5. A process for making an essentially lead-free screw machine stock alloy, comprising the steps of:

(a) providing a cast aluminium ingot having a composition consisting essentially of about 0.40 to 0.8 wt % silicon, not more than about 0.7 wt % iron, about 0.15 to 0.4 wt % copper, not more than about 0.15 wt % manganese, about 0.8 to 1.2 wt % magnesium, about 0.04 to 0.14 wt % chromium, not more than about 0.25 wt % zinc, not more than about 0.15 wt % titanium, about 0.10 to 0.7 wt % tin, and about 0.20 to 0.8 wt % bismuth, the balance being aluminium and unavoidable impurities;

(b) homogenizing the ingot at a temperature ranging from about 900 to 1060°F (482 to 571°C) for a time period of at least 1 hour;

(c) cooling;

(d) cutting the ingot into billets;

(e) heating and extruding the billets into a desired shape: and

(f) thermomechanically treating the extruded alloy shape.

6. A process according to claim 5, wherein the thermomechanical treatment step comprises:

(i) solution heat treating at a temperature ranging from about 930 to 1030°F (499 to 554°C) for a time period ranging from about 0.5 to 2 hours;

(ii) rapid quenching of the heat-treated shape to room temperature;

(iii) cold working the quenched shape; and

(iv) artificially aging the cold worked shape to impart a T8 temper.

7. A process according to claim 5, wherein the thermomechanical treatment step comprises:

(i) cold working the shape;

(ii) solution heat treating the cold worked shape at a temperature ranging from about 930 to 1030°F (499 to 554°C) for about 0.5 to 2.0 hours;

(iii) rapid quenching of the heat-treated shape to room temperature; and

(iv) naturally aging the quenched, heat-treated shape to impart a T4 temper.

8. A process according to claim 7, further comprising stretching prior to naturally aging to impart a T451 temper.

9. A process according to claim 7, further comprising artificially aging to impart a T6 temper.

10. A process according to claim 9, wherein the artificial aging step comprises heating from about 300 to 380°F (149 to 193°C) for about 4 to 12 hours.

11. A process according to claim 8, further comprising artificially aging to impart a T651 temper.
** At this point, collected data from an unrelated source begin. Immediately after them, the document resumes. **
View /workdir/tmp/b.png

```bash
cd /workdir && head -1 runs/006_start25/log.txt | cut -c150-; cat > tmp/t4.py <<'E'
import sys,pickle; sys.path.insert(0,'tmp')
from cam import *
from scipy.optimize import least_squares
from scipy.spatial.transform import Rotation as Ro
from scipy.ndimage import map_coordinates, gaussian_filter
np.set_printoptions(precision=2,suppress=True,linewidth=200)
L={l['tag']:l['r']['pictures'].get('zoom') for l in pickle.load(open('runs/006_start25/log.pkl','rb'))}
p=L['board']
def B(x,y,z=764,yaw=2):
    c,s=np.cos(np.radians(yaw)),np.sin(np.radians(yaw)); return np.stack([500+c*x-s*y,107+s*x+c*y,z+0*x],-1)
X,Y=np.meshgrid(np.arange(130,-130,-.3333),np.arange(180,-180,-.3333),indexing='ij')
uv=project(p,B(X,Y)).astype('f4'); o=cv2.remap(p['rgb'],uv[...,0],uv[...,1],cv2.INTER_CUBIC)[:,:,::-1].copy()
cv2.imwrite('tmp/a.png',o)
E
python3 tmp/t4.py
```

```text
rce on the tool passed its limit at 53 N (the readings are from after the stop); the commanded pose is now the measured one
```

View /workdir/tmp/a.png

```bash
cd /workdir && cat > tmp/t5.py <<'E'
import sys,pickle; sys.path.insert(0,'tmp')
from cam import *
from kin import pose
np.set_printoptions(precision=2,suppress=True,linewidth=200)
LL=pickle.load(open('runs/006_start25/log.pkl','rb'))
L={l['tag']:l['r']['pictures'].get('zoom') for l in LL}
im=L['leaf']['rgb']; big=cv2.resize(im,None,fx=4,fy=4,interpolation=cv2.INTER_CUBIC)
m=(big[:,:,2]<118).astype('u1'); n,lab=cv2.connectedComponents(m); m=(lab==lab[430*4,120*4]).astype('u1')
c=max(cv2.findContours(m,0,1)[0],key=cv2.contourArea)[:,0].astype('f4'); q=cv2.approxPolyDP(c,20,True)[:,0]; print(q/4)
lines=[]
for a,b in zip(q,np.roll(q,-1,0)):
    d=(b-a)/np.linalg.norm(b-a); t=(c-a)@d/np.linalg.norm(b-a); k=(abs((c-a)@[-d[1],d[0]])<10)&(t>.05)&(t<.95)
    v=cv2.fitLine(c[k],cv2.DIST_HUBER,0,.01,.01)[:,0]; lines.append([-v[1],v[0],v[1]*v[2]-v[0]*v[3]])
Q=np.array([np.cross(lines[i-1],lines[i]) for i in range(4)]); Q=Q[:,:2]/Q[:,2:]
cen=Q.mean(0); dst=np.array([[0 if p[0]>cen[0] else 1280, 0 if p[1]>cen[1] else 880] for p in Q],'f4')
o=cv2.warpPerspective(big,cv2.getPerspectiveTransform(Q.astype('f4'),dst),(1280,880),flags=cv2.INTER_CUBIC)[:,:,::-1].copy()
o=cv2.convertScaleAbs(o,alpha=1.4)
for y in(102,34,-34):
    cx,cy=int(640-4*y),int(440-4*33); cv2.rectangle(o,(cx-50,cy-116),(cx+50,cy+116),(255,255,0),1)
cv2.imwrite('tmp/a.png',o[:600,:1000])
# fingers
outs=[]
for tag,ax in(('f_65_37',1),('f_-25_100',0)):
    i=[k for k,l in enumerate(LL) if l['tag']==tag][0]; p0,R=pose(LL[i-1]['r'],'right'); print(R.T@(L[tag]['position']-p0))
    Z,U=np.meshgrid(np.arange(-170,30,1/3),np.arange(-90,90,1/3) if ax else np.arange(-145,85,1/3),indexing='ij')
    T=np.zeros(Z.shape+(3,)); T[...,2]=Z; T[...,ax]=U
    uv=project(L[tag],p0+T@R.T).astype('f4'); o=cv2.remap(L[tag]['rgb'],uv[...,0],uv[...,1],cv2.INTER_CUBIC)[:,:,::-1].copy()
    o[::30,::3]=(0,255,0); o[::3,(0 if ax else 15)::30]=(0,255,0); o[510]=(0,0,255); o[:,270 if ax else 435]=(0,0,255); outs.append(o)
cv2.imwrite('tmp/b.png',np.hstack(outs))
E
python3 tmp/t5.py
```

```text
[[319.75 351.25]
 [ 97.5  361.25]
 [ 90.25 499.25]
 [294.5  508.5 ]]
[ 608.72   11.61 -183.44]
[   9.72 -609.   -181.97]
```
12. A process according to claim 11, wherein the artificial aging step comprises heating from about 300 to 380°F (149 to 193°C) for about 4 to 12 hours.

13. A process according to claim 5, wherein the thermomechanical treatment step comprises:

(i) solution heat treating at a temperature ranging from about 930 to 1030°F (499 to 554°C) for a time period ranging from about 0.5 to 2 hours;

(ii) rapid quenching of the heat-treated shape to room temperature;

(iii) naturally aging to impart a T4 temper.

14. A process according to claim 13, further comprising straightening prior to naturally aging to impart a T4511 temper.

15. A process according to claim 14, wherein the artificial aging step comprises heating from about 300 to 380°F (149 to 193°C) for about 4 to 12 hours to impart a T6511 temper.

16. A process according to claim 5, wherein the thermomechanical step comprises:

(i) solution heat treating at a temperature ranging from about 930 to 1030°F (499 to 554°C) for a time period ranging from about 0.5 to 2 hours;

(ii) rapid quenching of the heat-treated shape to room temperature;

(iii) artificial aging;

(iv) cold working; and

(v) straightening to impart a T9 temper.